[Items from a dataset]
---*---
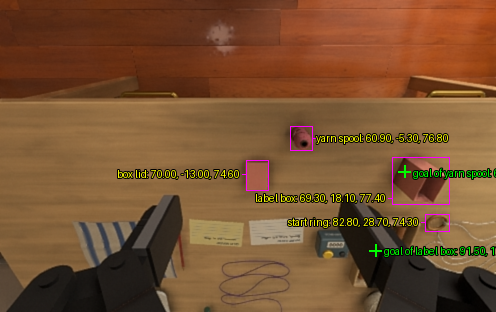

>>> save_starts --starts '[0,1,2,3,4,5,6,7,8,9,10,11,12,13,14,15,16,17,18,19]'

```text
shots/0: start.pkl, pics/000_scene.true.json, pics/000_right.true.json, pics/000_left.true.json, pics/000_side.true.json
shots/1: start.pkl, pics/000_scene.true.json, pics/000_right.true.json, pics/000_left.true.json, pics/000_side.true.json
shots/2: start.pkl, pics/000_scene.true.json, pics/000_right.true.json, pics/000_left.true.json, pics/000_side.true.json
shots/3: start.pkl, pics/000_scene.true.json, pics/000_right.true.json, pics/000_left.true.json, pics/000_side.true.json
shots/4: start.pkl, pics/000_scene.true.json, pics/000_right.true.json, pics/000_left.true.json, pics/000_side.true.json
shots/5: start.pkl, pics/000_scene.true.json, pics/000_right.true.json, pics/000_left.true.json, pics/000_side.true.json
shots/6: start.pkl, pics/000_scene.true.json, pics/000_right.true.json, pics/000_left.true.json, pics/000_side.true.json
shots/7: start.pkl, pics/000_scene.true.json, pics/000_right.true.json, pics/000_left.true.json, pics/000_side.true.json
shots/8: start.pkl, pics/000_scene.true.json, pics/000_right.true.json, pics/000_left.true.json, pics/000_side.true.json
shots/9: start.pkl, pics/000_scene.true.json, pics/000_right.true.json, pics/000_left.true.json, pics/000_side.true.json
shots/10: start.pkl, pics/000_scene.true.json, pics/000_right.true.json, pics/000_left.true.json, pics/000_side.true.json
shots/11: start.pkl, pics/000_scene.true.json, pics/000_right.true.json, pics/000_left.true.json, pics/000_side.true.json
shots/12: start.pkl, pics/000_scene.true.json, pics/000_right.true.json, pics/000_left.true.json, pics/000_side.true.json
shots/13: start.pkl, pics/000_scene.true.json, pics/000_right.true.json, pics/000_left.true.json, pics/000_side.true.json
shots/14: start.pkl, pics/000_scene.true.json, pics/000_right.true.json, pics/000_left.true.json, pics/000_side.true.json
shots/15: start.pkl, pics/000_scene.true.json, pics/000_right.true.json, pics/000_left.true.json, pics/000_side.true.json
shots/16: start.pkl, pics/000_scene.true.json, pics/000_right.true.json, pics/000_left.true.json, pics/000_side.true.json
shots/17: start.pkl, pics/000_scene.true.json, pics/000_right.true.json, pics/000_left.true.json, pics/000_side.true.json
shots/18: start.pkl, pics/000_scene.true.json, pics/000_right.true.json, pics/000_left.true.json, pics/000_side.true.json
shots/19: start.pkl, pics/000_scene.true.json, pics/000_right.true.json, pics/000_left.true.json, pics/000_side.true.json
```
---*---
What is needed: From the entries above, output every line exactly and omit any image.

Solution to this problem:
>>> save_starts --starts '[0,1,2,3,4,5,6,7,8,9,10,11,12,13,14,15,16,17,18,19]'

```text
shots/0: start.pkl, pics/000_scene.true.json, pics/000_right.true.json, pics/000_left.true.json, pics/000_side.true.json
shots/1: start.pkl, pics/000_scene.true.json, pics/000_right.true.json, pics/000_left.true.json, pics/000_side.true.json
shots/2: start.pkl, pics/000_scene.true.json, pics/000_right.true.json, pics/000_left.true.json, pics/000_side.true.json
shots/3: start.pkl, pics/000_scene.true.json, pics/000_right.true.json, pics/000_left.true.json, pics/000_side.true.json
shots/4: start.pkl, pics/000_scene.true.json, pics/000_right.true.json, pics/000_left.true.json, pics/000_side.true.json
shots/5: start.pkl, pics/000_scene.true.json, pics/000_right.true.json, pics/000_left.true.json, pics/000_side.true.json
shots/6: start.pkl, pics/000_scene.true.json, pics/000_right.true.json, pics/000_left.true.json, pics/000_side.true.json
shots/7: start.pkl, pics/000_scene.true.json, pics/000_right.true.json, pics/000_left.true.json, pics/000_side.true.json
shots/8: start.pkl, pics/000_scene.true.json, pics/000_right.true.json, pics/000_left.true.json, pics/000_side.true.json
shots/9: start.pkl, pics/000_scene.true.json, pics/000_right.true.json, pics/000_left.true.json, pics/000_side.true.json
shots/10: start.pkl, pics/000_scene.true.json, pics/000_right.true.json, pics/000_left.true.json, pics/000_side.true.json
shots/11: start.pkl, pics/000_scene.true.json, pics/000_right.true.json, pics/000_left.true.json, pics/000_side.true.json
shots/12: start.pkl, pics/000_scene.true.json, pics/000_right.true.json, pics/000_left.true.json, pics/000_side.true.json
shots/13: start.pkl, pics/000_scene.true.json, pics/000_right.true.json, pics/000_left.true.json, pics/000_side.true.json
shots/14: start.pkl, pics/000_scene.true.json, pics/000_right.true.json, pics/000_left.true.json, pics/000_side.true.json
shots/15: start.pkl, pics/000_scene.true.json, pics/000_right.true.json, pics/000_left.true.json, pics/000_side.true.json
shots/16: start.pkl, pics/000_scene.true.json, pics/000_right.true.json, pics/000_left.true.json, pics/000_side.true.json
shots/17: start.pkl, pics/000_scene.true.json, pics/000_right.true.json, pics/000_left.true.json, pics/000_side.true.json
shots/18: start.pkl, pics/000_scene.true.json, pics/000_right.true.json, pics/000_left.true.json, pics/000_side.true.json
shots/19: start.pkl, pics/000_scene.true.json, pics/000_right.true.json, pics/000_left.true.json, pics/000_side.true.json
```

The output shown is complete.